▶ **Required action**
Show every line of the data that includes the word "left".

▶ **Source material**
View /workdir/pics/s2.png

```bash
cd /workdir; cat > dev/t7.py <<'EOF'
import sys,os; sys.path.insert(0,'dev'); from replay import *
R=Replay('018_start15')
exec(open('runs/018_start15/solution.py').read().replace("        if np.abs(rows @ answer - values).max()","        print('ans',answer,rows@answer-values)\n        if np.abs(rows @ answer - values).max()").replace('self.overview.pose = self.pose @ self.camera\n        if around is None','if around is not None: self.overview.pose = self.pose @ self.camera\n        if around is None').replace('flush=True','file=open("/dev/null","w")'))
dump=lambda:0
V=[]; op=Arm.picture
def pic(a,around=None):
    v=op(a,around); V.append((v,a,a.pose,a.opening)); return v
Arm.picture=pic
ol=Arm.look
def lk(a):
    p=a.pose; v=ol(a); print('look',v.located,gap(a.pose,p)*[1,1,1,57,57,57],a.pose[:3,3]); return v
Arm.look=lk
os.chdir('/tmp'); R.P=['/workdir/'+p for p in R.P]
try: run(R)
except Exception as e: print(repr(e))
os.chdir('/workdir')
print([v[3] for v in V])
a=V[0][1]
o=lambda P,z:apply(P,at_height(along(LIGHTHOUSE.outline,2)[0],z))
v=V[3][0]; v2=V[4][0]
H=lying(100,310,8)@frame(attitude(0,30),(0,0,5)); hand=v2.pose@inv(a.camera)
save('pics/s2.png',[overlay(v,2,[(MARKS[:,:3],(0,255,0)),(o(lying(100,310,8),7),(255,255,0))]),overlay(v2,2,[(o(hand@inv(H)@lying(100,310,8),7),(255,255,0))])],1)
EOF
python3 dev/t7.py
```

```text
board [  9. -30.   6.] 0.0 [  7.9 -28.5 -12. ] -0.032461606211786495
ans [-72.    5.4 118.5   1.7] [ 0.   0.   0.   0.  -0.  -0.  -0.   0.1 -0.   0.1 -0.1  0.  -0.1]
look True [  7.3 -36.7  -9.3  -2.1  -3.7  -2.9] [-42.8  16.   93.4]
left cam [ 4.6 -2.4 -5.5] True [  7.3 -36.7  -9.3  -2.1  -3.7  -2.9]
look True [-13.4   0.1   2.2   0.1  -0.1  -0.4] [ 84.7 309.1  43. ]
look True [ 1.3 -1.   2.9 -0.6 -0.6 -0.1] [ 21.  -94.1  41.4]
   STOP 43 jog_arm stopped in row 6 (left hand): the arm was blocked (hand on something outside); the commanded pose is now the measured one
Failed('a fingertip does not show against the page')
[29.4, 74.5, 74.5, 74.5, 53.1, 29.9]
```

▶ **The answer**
left cam [ 4.6 -2.4 -5.5] True [  7.3 -36.7  -9.3  -2.1  -3.7  -2.9]
   STOP 43 jog_arm stopped in row 6 (left hand): the arm was blocked (hand on something outside); the commanded pose is now the measured one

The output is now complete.